The houses of the society thus collected are exceedingly simple, providing protection against two of the most pressing dangers, the fiery heat of the sun and the icy cold of the air. They are neither near together as in towns, since living at close quarters is troublesome and displeasing to people who are seeking to satisfy their desire for solitude, nor yet at a great distance because of the sense of fellowship which they cherish, and to render help to each other if robbers attack them. In each house there is a consecrated room which is called a sanctuary or closet and closeted in this they are initiated into the mysteries of the sanctified life. They take nothing into it, either drink or food or any other of the things necessary for the needs of the body, but laws and oracles delivered through the mouth of prophets, and psalms and anything else which fosters and perfects knowledge and piety. They keep the memory of God alive and never forget it, so that even in their dreams the picture is nothing else but the loveliness of divine excellences and powers. Indeed many when asleep and dreaming give utterance to the glorious verities of their holy philosophy. Twice every day they pray, at dawn and at eventide; at sunrise they pray for a fine bright day, fine and bright in the true sense of the heavenly daylight which they pray may fill their minds. At sunset they ask that the soul may be wholly relieved from the press of the senses and the objects of sense and sitting where she is consistory and council chamber to herself pursue the quest of truth. The interval between early morning and evening is spent entirely in spiritual exercise. They read the Holy Scriptures and seek wisdom from their ancestral philosophy by taking it as an allegory, since they think that the words of the literal text are symbols of something whose hidden nature is revealed by studying the underlying meaning.

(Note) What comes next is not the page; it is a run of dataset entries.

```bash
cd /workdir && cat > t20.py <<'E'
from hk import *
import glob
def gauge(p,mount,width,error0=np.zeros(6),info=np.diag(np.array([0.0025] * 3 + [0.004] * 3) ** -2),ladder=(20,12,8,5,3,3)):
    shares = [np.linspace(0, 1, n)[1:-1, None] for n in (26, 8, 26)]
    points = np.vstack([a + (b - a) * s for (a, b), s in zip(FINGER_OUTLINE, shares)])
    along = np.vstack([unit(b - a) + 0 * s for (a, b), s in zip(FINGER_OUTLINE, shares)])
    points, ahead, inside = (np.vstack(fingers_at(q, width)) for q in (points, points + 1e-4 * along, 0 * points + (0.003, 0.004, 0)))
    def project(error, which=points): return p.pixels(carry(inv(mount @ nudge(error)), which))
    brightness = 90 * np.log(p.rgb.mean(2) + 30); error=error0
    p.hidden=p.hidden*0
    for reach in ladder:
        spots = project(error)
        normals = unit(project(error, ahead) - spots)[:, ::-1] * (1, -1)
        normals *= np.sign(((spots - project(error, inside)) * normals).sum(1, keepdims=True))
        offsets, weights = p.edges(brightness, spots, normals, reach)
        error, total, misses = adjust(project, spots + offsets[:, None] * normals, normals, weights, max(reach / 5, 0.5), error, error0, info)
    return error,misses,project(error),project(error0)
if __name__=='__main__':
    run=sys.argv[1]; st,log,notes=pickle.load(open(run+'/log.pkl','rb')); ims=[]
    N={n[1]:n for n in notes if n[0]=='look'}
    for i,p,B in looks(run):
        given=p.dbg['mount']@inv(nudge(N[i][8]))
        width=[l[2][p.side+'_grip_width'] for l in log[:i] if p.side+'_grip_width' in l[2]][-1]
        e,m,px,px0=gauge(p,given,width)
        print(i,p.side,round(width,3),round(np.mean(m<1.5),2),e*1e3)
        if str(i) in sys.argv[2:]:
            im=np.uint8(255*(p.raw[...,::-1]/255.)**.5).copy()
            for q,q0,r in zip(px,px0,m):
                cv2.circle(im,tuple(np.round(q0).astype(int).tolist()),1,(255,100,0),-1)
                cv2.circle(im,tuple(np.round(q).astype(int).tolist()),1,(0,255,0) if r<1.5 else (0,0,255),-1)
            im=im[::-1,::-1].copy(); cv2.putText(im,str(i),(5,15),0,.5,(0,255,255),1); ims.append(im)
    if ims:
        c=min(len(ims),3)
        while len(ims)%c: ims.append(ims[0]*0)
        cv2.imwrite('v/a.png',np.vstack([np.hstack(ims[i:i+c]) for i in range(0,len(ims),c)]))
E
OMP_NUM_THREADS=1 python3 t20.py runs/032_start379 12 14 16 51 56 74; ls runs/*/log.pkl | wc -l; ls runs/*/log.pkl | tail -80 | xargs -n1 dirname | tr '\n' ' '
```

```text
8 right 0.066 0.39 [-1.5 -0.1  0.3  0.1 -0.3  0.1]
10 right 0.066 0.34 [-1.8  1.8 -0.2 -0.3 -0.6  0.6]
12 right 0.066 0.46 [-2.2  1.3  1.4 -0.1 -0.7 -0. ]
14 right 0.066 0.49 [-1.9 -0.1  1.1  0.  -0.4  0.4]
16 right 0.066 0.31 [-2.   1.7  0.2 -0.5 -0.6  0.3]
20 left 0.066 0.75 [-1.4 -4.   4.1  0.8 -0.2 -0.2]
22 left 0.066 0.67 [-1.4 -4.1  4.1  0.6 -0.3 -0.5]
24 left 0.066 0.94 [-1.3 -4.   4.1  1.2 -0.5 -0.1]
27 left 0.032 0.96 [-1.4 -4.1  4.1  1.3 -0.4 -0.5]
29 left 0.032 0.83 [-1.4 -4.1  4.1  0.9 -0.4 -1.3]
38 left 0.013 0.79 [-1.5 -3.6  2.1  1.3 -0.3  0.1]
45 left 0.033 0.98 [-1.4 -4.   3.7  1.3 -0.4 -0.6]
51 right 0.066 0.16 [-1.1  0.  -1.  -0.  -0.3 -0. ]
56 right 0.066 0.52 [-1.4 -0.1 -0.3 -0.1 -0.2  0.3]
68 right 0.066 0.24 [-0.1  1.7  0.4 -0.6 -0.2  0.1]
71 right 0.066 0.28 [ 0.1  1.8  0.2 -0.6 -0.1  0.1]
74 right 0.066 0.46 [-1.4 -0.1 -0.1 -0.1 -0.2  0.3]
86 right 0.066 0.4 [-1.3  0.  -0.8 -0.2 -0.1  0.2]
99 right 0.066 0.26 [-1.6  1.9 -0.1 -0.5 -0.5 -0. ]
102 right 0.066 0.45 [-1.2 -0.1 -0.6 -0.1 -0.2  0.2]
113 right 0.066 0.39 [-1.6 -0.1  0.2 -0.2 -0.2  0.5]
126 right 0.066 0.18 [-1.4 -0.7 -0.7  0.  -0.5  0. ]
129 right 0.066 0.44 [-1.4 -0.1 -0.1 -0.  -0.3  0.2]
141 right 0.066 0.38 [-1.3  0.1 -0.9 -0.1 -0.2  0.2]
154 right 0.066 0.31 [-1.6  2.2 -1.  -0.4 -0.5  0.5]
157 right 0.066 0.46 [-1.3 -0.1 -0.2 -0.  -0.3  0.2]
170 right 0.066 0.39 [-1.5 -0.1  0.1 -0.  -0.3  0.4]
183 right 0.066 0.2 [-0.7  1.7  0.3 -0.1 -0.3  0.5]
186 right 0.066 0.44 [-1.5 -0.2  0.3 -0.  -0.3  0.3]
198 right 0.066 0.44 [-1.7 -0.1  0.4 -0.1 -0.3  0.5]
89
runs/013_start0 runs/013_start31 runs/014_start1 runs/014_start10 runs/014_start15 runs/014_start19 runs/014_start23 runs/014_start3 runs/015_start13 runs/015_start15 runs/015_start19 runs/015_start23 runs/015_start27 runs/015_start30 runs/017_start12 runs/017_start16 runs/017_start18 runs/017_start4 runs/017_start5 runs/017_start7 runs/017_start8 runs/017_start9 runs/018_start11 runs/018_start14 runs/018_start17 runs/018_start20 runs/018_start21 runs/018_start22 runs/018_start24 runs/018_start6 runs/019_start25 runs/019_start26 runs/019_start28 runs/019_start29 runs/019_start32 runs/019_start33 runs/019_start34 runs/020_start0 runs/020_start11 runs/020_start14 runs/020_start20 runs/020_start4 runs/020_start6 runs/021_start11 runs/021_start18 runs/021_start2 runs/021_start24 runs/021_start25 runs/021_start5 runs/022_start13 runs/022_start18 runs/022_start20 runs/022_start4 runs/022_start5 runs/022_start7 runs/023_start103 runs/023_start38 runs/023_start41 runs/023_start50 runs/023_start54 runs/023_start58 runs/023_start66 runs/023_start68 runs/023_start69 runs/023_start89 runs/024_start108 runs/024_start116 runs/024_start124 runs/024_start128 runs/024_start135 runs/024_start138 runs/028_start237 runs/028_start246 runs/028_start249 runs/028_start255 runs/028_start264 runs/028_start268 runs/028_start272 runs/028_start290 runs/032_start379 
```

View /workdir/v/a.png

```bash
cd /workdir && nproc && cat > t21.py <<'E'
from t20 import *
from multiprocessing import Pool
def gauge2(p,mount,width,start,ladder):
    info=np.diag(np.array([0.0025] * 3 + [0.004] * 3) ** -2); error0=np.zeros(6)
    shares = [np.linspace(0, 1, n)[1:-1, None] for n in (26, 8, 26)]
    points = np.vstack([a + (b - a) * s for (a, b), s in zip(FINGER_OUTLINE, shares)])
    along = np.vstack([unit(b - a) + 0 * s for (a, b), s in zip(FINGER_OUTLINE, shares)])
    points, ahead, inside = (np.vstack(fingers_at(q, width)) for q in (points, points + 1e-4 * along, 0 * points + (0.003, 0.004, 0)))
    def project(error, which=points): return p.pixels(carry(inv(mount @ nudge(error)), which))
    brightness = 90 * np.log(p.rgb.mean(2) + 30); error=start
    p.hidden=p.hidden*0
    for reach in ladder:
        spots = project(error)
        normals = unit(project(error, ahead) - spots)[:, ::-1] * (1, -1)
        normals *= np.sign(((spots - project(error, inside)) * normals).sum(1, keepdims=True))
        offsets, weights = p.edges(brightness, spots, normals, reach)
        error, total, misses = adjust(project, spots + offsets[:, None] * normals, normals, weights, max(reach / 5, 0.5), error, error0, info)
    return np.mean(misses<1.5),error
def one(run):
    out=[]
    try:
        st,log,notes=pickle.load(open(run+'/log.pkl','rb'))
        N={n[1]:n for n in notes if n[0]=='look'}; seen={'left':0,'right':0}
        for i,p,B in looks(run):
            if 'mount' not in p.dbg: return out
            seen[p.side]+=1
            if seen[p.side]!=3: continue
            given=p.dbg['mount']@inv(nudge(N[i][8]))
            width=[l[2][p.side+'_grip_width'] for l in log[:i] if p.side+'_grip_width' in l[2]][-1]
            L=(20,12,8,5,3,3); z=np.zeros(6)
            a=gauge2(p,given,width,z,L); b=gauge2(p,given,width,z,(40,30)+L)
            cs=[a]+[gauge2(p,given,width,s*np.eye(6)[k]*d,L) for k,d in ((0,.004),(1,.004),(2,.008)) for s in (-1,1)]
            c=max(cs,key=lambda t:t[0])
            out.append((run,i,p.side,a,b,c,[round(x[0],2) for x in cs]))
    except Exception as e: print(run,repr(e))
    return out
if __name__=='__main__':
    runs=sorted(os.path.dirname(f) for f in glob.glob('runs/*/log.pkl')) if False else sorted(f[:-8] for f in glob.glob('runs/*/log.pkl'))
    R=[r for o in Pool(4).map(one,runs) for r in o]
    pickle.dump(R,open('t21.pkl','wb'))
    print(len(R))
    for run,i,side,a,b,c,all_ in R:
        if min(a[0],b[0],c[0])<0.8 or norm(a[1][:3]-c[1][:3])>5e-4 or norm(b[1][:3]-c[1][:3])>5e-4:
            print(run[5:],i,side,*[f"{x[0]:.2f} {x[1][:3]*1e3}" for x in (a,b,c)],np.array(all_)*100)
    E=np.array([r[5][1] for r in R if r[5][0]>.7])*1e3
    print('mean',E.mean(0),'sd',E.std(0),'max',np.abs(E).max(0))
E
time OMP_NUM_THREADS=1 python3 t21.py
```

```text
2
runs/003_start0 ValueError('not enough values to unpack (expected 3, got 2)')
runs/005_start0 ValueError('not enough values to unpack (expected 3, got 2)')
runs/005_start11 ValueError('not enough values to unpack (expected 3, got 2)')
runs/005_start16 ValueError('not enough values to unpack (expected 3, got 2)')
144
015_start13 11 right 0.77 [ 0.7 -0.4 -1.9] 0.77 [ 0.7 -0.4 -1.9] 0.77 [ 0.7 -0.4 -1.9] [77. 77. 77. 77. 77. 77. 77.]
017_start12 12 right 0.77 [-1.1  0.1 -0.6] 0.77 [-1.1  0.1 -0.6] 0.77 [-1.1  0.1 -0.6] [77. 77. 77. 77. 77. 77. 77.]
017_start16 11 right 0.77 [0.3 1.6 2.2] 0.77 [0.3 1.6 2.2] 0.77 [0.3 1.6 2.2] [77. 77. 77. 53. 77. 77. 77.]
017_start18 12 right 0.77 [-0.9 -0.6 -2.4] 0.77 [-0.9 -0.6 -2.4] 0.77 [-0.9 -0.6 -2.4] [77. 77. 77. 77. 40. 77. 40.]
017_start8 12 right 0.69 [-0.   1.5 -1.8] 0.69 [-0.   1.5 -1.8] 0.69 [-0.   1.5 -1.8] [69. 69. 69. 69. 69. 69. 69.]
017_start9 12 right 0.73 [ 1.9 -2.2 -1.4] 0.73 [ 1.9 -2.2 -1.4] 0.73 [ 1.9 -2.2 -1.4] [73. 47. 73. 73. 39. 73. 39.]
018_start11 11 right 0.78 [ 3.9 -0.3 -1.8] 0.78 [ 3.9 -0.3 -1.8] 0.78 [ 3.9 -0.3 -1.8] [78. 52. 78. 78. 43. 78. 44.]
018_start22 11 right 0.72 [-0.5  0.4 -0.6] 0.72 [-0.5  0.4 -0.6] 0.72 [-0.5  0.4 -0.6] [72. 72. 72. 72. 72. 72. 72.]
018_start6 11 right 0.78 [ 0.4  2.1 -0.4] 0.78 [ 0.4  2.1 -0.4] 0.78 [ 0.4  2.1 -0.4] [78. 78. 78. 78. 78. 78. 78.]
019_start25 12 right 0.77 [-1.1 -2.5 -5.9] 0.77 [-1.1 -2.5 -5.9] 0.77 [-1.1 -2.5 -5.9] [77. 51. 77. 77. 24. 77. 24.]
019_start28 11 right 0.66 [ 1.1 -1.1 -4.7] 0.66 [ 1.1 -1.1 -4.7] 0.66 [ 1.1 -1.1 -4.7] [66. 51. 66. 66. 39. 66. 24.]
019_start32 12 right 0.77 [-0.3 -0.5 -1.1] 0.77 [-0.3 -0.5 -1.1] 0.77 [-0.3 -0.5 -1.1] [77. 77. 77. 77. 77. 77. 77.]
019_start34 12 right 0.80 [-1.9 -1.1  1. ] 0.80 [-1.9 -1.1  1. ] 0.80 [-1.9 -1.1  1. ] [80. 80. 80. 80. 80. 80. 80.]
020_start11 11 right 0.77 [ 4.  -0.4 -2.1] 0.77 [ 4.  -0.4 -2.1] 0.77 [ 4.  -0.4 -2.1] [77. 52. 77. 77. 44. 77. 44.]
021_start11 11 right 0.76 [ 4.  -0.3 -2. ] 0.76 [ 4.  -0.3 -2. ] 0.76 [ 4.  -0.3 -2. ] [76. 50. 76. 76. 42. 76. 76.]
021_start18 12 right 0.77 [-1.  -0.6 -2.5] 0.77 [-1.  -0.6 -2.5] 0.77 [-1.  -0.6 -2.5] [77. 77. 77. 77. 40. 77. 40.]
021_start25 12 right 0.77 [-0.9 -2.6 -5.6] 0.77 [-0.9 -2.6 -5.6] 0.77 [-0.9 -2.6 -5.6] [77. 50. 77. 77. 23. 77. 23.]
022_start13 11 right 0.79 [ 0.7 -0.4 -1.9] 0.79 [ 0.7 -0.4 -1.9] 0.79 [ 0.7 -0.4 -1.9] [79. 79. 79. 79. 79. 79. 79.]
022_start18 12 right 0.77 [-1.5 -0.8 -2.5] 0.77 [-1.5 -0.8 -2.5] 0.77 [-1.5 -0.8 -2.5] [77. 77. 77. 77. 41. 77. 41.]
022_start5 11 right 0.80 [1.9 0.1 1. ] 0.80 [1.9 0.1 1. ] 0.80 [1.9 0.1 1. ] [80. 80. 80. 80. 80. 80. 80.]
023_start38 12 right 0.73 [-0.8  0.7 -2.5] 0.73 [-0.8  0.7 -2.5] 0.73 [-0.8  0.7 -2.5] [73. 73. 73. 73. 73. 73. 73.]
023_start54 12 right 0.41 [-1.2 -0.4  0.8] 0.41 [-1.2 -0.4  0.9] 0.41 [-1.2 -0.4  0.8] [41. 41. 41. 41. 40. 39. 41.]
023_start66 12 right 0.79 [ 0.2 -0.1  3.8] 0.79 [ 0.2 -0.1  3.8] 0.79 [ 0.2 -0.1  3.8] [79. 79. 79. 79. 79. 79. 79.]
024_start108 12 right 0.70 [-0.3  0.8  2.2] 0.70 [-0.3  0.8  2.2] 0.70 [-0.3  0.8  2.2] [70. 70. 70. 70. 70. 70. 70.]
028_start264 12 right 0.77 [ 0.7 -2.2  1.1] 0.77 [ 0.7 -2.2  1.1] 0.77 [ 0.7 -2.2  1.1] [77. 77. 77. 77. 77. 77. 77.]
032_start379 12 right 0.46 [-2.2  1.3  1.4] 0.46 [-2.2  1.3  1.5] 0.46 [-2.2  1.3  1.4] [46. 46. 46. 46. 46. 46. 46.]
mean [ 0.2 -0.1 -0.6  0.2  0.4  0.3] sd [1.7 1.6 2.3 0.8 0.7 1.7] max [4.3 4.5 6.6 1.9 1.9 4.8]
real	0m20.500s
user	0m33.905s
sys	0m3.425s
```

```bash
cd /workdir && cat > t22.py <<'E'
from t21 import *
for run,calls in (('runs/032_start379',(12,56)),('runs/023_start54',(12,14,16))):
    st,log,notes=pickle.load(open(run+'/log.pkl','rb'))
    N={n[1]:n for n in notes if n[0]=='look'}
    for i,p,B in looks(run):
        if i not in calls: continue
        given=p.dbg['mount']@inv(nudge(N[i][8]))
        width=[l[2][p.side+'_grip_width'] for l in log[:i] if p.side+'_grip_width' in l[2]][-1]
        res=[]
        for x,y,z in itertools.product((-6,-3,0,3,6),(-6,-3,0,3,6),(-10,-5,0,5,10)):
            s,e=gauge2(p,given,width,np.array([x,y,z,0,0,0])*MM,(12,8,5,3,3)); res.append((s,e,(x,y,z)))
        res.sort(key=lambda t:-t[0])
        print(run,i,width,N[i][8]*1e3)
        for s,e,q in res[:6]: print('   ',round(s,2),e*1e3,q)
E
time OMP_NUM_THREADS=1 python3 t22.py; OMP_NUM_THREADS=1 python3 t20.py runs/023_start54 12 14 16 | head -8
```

They have also writings of men of old, the founders of their way of thinking, who left many memorials of the form used in allegorical interpretation and these they take as a kind of archetype and imitate the method in which this principle is carried out. And so they do not confine themselves to contemplation but also compose hymns and psalms to God in all sorts of meters and melodies which they write down with the rhythms necessarily made more solemn.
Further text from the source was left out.